MIT Press, 1993, 162pp, hardbound, £29.95

ISBN 0 262 14053 5

A Review by Adrian Larner for the Computer Journal

 

In 1979, Bonnie Nardi tells us, she spent several months in Papua New Guinea and came back with an account of how its villagers communicated with slit-gongs. This book is her account of what she has learned in several years of studying the communications of another exotic folk: users of application software packages. The burden of Nardi’s account concerns the amazing ability of these people to master formal systems and notations, and the ways in which they co-operate with each other in their spreadsheeting and computer assisted design.

These topics are – or ought to be – of vital interest to the designers of software packages. But plenty of advice on usability has already been proffered to the designer (and, judging by her extensive list of references, read by Nardi). Is there any reason why we should welcome yet one more (blessedly slim) volume?

This was my second book review for the Computer Journal, and my first glowing review: a real delight to find a writer on the Human Computer Interface that recognised on which side of that interface most of the intelligence is to be found.

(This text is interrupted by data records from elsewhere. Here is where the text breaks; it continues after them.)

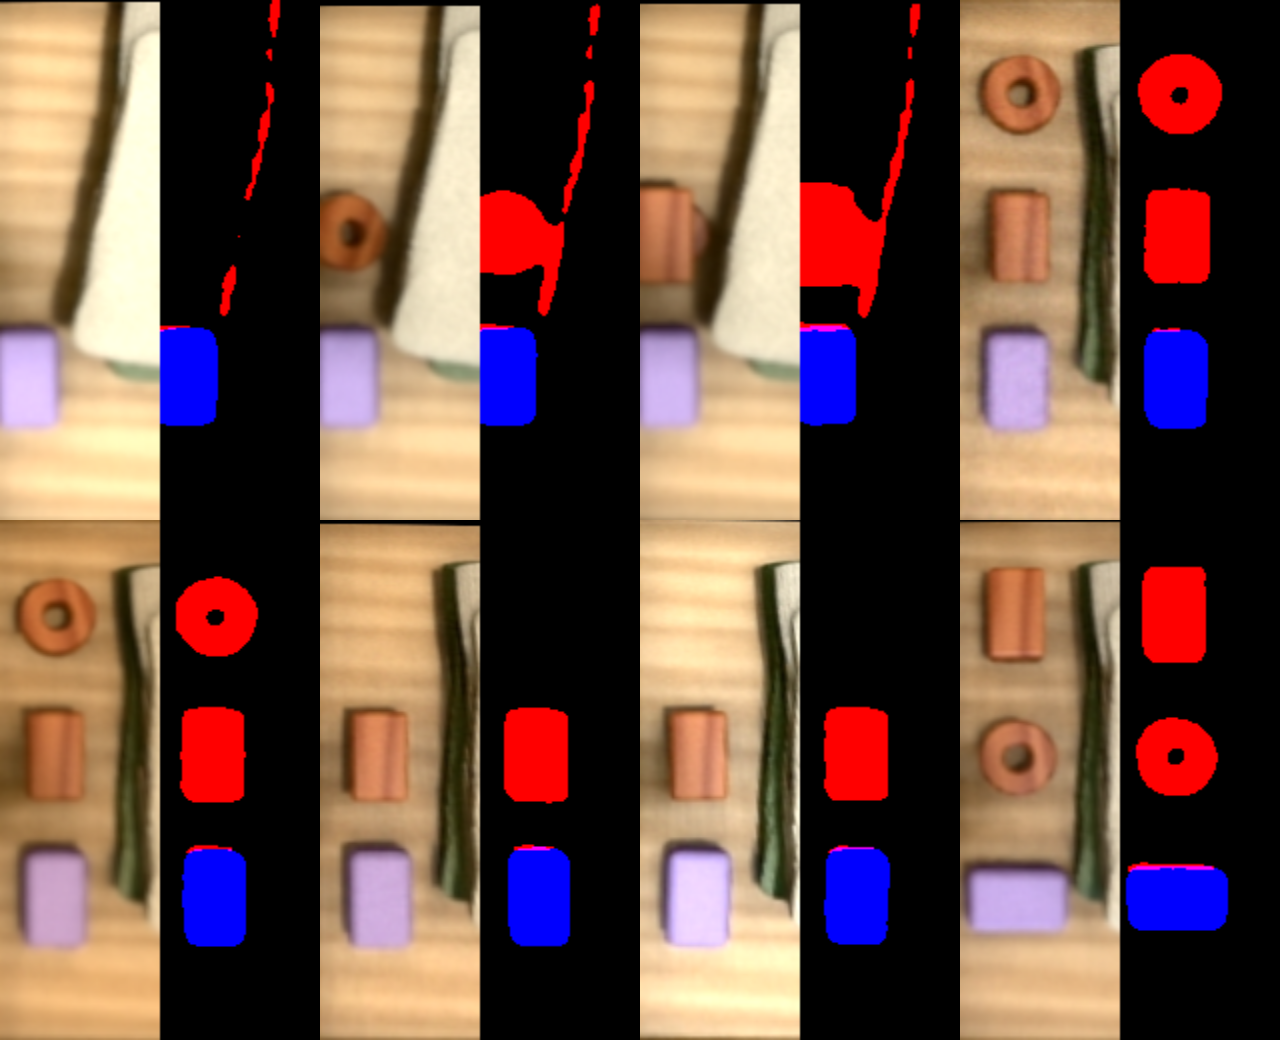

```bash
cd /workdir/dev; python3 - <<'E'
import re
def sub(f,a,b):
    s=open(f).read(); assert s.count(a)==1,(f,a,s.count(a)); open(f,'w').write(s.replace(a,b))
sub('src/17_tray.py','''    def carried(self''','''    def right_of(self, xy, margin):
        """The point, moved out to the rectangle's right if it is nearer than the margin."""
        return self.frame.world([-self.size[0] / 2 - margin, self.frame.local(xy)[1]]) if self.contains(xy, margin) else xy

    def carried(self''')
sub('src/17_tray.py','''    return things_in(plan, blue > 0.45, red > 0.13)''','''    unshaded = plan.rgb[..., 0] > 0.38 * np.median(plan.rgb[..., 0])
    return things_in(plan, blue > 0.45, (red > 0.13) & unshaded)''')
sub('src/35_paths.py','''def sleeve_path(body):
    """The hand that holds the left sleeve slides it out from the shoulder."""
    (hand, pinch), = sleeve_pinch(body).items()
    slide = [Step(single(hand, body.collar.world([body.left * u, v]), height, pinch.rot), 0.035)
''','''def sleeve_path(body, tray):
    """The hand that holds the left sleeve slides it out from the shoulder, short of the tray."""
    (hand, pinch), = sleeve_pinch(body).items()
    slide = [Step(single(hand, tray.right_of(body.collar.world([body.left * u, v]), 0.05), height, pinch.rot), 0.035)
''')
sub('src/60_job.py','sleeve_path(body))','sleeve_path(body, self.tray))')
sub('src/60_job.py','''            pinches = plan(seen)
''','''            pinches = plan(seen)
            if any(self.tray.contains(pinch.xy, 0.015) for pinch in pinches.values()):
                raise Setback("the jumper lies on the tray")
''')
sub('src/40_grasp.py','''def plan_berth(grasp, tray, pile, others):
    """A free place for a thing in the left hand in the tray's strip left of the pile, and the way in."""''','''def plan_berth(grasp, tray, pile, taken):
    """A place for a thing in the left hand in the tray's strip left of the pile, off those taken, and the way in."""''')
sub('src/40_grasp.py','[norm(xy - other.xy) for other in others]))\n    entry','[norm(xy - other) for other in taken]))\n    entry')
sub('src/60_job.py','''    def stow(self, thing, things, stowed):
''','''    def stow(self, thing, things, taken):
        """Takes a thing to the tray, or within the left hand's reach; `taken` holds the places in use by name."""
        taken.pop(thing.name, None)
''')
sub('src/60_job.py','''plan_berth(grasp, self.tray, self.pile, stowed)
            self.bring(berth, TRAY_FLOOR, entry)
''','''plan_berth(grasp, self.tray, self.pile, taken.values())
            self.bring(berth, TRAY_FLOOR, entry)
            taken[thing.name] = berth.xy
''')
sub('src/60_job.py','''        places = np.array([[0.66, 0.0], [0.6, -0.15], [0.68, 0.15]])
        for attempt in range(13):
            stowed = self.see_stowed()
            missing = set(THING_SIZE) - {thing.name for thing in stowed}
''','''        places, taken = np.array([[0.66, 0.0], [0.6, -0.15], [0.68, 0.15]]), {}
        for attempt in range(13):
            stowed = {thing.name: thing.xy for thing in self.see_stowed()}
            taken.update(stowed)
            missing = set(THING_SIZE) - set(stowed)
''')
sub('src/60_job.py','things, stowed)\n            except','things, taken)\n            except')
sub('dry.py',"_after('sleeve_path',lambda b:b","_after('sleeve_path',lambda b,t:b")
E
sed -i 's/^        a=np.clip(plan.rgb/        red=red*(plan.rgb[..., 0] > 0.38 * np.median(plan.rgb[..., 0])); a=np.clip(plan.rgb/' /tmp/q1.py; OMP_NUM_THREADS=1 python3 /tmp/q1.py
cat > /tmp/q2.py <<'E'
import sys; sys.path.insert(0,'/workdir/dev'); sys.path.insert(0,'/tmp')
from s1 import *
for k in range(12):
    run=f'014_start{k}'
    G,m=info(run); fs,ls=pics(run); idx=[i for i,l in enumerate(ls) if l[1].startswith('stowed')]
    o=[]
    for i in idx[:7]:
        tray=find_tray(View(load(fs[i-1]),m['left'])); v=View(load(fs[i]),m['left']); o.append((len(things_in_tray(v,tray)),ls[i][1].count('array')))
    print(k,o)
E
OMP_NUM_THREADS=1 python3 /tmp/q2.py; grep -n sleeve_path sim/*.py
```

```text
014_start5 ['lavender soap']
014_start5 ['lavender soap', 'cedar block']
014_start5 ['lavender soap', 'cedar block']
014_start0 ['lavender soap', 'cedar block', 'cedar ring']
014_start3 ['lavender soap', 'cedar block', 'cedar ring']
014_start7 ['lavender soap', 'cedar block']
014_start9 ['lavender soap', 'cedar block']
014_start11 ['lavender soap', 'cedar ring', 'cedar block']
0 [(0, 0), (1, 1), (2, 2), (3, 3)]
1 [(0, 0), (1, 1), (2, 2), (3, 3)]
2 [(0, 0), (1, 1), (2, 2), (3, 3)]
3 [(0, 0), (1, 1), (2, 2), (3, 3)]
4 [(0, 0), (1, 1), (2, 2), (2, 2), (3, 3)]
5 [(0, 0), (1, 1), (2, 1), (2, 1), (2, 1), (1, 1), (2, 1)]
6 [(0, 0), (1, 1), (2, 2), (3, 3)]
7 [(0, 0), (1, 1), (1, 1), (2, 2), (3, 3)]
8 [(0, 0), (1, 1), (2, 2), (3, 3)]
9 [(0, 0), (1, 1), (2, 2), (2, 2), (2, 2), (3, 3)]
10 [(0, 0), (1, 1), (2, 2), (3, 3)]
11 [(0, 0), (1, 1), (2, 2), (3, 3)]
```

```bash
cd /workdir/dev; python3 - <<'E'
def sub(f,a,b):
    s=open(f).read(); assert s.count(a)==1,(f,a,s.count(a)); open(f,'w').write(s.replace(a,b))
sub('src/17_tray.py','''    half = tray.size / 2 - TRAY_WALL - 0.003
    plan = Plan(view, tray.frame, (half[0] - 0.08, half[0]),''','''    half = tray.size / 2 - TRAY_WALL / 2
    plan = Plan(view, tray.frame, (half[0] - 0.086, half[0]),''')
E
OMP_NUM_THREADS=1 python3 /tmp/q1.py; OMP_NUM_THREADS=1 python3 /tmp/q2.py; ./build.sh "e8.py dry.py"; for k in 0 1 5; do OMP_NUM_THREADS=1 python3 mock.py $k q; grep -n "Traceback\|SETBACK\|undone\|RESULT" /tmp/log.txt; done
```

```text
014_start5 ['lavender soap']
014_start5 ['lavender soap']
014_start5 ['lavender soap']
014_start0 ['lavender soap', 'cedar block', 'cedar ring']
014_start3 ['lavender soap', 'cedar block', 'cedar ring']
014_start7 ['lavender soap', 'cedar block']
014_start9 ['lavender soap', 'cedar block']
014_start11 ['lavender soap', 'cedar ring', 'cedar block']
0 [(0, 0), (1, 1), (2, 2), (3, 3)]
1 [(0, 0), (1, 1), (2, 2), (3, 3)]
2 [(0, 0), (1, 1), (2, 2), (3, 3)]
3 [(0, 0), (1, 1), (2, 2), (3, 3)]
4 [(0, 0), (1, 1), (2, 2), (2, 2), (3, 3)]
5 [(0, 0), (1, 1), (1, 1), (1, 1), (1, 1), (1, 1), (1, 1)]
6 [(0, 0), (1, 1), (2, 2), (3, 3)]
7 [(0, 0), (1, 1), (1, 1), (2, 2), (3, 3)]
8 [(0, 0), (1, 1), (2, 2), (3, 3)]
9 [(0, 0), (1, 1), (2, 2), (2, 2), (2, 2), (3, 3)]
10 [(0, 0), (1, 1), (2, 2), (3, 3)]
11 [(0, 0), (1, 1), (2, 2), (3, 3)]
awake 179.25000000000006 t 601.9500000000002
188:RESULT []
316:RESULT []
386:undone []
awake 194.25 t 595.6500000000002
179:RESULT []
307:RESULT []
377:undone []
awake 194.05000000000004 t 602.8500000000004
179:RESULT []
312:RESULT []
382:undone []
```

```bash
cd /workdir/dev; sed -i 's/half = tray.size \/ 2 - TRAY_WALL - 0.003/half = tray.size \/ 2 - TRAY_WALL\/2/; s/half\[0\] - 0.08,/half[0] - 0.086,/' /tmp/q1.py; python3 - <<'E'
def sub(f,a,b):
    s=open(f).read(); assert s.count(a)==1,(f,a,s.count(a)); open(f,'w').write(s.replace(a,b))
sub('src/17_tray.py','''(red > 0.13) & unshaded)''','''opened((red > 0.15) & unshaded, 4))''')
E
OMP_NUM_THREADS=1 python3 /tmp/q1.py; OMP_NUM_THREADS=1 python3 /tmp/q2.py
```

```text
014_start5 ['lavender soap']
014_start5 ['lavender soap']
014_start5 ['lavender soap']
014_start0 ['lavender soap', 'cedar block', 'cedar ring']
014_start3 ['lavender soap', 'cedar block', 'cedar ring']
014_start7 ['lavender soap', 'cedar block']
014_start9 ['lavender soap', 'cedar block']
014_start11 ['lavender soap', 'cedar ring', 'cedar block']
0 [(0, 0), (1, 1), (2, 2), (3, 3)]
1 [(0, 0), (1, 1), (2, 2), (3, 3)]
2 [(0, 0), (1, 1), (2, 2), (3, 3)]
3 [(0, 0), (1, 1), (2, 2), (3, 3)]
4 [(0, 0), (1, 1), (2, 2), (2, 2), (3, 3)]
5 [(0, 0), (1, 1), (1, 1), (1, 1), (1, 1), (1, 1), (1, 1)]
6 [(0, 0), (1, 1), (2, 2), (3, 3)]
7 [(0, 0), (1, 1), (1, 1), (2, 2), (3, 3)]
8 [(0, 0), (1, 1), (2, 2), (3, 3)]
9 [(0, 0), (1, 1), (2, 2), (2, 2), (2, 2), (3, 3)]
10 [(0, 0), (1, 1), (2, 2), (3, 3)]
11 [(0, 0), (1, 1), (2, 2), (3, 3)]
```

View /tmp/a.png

Nardi on ordinary people’s mastery of formal symbolisms reminded me of my mother expressing her mystification at my esoteric programming skills while herself effortlessly interpreting a knitting pattern of mind-boggling complexity.

There is every reason. Nardi is a natural historian of humanity, with acute powers of observation and analysis, and – which is even rarer – the ability to marshal evidence and conduct argument. In her discussions of the mundane human conversation as a model of the human/computer interface, and of a variety of interaction techniques, she wields the blade of reason so courteously and delicately that even those whose ideas have been cut to size, or given an elegant coup de grace, could scarcely complain at the treatment. But between these discussions comes Nardi’s major achievement: a beautifully sustained and forceful argument that ordinary human beings can master formal systems, and even special notations. Now recall all those other approaches to usability, including not a few among the writings of the Artificial Intelligentsia, that start from a presupposition (rarely evidence or argument) to the contrary.

We are offered here a collection of well founded and immediately applicable advice by a skilled advocate of the user. While most of that usability literature may safely be left on the shelf, the package designer that does not now read Nardi will be without excuse.